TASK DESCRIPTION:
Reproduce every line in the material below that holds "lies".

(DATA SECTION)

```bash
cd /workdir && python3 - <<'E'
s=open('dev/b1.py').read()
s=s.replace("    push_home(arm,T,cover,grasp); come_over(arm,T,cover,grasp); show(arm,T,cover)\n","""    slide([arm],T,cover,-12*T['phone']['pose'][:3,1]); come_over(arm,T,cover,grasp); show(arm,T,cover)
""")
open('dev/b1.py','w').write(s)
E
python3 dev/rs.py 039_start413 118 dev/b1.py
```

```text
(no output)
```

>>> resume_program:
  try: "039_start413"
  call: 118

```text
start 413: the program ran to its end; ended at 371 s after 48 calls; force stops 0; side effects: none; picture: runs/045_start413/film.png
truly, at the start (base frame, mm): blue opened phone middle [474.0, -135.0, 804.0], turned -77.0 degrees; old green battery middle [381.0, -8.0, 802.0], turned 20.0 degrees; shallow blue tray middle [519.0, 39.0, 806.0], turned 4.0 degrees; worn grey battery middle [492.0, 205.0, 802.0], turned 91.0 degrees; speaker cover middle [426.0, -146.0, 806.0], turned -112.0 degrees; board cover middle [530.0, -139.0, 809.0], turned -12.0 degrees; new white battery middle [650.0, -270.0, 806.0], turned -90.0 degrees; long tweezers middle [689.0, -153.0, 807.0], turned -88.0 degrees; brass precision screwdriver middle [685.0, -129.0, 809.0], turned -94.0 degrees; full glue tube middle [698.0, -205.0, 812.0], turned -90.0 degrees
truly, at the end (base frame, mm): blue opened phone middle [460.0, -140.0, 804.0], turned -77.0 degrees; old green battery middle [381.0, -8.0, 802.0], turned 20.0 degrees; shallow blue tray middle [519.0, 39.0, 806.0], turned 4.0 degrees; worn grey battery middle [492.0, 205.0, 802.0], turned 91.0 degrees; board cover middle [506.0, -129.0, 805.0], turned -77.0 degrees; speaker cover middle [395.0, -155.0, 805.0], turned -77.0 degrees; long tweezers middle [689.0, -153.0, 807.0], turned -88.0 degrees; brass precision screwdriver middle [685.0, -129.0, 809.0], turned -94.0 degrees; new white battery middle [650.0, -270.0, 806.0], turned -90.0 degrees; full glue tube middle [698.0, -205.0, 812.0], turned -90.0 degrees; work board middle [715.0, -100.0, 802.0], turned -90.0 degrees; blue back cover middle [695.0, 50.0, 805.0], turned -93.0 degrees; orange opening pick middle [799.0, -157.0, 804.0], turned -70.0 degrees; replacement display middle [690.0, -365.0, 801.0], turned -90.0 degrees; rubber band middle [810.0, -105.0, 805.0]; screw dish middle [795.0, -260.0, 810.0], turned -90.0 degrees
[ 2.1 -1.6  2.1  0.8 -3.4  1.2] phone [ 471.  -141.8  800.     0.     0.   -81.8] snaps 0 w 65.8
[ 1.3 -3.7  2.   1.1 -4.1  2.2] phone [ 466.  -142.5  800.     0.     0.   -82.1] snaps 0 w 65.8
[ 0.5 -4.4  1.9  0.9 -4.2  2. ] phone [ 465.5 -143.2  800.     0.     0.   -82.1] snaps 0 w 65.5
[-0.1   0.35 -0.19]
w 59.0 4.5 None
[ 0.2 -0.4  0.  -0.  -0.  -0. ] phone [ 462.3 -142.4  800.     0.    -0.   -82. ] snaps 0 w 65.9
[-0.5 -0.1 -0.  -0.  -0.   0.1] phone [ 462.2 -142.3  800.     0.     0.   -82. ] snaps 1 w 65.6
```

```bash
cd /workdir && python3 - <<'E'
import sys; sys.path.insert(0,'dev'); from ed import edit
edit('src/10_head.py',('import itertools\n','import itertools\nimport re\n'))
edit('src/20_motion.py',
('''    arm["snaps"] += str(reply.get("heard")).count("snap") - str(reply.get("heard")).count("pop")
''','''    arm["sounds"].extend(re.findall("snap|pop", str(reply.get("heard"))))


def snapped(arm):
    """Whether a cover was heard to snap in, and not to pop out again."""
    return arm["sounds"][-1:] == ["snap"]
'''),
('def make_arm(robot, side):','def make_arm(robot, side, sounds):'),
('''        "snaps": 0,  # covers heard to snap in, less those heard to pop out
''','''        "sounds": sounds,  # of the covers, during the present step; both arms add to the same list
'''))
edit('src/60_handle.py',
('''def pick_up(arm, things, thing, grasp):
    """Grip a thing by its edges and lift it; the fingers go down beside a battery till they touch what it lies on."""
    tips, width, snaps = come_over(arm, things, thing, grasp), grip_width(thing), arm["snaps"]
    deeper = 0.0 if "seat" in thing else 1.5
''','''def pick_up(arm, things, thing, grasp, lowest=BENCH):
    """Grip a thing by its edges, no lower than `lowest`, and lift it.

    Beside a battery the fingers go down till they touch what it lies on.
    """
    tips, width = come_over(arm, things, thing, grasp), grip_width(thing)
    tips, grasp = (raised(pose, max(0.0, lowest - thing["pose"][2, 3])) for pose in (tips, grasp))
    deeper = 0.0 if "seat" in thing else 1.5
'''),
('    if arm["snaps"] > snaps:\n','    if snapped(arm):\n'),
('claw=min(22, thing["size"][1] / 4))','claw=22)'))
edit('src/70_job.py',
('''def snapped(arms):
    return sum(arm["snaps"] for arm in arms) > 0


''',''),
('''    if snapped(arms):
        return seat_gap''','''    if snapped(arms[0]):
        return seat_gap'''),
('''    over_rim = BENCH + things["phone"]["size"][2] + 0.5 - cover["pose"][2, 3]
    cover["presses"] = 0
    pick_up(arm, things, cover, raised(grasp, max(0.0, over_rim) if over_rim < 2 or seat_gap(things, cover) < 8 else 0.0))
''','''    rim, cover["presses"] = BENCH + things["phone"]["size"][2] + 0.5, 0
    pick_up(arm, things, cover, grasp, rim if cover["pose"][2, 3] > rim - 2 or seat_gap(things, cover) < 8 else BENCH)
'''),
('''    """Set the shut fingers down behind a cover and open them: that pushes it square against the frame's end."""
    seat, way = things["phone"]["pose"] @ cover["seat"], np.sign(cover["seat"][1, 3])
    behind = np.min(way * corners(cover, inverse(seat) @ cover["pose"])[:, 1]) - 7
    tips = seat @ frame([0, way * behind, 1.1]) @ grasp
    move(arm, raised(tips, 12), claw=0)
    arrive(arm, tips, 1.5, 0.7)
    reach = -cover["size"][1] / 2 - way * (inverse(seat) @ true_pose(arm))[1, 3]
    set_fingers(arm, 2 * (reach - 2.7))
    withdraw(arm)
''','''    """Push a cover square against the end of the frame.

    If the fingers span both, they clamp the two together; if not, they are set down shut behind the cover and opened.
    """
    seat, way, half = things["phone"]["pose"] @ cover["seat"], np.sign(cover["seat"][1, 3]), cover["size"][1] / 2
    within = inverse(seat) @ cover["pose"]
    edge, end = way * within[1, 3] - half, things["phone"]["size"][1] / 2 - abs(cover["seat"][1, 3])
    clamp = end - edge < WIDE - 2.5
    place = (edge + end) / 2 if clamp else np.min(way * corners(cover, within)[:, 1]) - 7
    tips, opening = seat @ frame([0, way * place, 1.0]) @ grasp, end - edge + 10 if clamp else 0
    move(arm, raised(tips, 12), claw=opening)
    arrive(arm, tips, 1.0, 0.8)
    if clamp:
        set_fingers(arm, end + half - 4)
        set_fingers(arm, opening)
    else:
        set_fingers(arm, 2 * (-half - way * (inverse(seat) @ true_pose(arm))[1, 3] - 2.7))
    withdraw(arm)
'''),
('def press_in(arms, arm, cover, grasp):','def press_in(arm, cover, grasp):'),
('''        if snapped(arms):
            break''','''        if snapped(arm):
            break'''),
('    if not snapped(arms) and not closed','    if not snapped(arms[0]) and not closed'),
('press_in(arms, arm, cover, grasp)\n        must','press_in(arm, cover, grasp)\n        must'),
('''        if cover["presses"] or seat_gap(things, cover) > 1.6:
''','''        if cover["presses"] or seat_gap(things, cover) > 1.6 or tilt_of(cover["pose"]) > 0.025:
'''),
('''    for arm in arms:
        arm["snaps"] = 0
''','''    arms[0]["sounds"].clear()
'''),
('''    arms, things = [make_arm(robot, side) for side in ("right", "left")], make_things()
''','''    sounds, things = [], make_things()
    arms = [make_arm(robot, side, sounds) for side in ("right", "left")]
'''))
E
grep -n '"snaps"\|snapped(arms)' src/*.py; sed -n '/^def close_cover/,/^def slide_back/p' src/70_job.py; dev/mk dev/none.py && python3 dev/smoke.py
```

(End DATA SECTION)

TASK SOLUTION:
    """Grip a thing by its edges and lift it; the fingers go down beside a battery till they touch what it lies on."""
    Beside a battery the fingers go down till they touch what it lies on.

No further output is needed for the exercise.